The “Computers and Mathematics” section of the AMS Notices was intended to be a change agent. It was originally edited by the Stanford mathematician Jon Barwise, who took care of it from the first issue in the May/June 1988 Notices, to February 1991, and then by me until we retired the section in December 1994. It is significant that 1988 was the year Stephen Wolfram released his mathematical software package Mathematica. And in 1992, the first issue of the new research journal Experimental Mathematics was published.

Over its six-and- a-half years run, the column published 59 feature articles, 19 editorial  essays, and 115 reviews of mathematical software packages — 31 features 11 editorials, and 41 reviews under Barwise,  28 features, 8 editorials, and 74 reviews under me. [The Notices website has a complete index.] One of the feature articles published under my watch was “Some Observations of Computer Aided Analysis,” by Jonathan Borwein and his brother Peter, which appeared in October 1992. Editing that article was my first real introduction to something called “experimental mathematics.” For the majority of mathematicians, reading it was their introduction.

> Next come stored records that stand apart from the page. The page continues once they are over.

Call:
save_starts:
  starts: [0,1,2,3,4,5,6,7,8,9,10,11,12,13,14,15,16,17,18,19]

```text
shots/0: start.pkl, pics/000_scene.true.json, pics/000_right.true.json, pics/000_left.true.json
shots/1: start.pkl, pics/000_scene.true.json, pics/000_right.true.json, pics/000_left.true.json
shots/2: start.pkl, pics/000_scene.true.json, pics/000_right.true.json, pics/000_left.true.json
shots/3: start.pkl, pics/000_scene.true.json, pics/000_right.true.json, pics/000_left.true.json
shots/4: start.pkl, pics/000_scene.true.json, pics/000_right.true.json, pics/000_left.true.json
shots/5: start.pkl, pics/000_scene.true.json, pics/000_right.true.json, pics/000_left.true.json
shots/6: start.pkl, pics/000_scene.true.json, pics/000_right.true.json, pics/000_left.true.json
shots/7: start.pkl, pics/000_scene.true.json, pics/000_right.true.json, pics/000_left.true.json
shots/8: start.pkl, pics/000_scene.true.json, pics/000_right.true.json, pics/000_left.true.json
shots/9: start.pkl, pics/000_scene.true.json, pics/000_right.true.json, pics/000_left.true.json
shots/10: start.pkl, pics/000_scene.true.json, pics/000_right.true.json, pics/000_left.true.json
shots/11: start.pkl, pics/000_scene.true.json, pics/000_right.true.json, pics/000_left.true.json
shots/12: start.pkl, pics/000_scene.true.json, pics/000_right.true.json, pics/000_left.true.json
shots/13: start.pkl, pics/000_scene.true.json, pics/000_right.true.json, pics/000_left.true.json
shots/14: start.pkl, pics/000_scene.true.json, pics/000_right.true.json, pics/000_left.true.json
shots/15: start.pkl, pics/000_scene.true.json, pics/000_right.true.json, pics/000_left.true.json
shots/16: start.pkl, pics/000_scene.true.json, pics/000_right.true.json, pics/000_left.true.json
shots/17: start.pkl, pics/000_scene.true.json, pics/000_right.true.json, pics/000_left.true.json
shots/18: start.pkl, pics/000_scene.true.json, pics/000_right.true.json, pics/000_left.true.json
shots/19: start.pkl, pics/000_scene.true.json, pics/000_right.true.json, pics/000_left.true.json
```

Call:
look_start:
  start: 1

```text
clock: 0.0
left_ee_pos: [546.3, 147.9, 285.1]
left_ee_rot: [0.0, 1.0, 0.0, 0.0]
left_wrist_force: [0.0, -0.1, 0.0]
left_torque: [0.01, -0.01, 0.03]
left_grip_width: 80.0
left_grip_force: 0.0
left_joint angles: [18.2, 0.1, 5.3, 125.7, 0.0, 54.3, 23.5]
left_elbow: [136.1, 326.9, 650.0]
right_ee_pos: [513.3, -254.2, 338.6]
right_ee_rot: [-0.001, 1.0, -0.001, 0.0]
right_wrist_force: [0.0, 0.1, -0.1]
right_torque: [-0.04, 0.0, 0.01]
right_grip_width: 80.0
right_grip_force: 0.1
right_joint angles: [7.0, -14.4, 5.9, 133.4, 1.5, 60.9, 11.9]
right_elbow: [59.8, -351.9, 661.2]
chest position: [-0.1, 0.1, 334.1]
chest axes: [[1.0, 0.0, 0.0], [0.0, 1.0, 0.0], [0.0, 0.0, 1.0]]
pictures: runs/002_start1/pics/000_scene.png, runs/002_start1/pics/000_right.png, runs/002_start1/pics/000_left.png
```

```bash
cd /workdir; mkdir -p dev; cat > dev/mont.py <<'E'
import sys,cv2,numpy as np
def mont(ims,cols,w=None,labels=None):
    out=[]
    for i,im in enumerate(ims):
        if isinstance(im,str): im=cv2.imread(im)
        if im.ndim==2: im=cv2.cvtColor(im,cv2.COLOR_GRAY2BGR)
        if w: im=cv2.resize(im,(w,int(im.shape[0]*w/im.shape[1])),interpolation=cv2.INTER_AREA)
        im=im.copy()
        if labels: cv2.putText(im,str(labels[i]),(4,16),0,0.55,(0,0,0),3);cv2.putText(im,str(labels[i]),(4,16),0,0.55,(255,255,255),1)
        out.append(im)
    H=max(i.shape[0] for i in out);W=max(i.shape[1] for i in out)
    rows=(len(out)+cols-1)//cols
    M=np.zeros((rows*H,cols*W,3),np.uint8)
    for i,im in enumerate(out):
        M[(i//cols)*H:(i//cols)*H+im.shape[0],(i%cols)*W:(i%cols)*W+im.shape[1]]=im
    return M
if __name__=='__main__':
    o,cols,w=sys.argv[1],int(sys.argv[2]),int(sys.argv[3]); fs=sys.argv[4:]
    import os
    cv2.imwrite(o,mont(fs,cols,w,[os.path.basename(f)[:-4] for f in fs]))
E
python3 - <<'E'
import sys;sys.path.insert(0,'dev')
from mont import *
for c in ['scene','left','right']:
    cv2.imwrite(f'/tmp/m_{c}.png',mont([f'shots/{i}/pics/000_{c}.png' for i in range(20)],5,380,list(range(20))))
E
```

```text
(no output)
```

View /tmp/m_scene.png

From then on, it was clear to both of us that our view of “doing mathematics” had one feature in common: we both believed that for some problems it could be productive to engage in mathematical work that involved significant interaction with a computer. Neither of us was by any means the first to recognize that. We may, however, have been among the first to conceive of such activity as constituting a discipline in its own right, and each to erect a shingle to advertise what we were doing. In Jonathan’s case, he was advancing mathematical knowledge; for me it was about utilizing mathematical thinking to improve how we handle messy, real-world problems. In both cases, we were engaging in mental work that could not have been done before powerful, networked computers became available.

It’s hard to adjust to Jonathan no longer being among us. But his legacy will long outlast us all. I am looking forward to re-living much of that legacy in Australia in a few days time.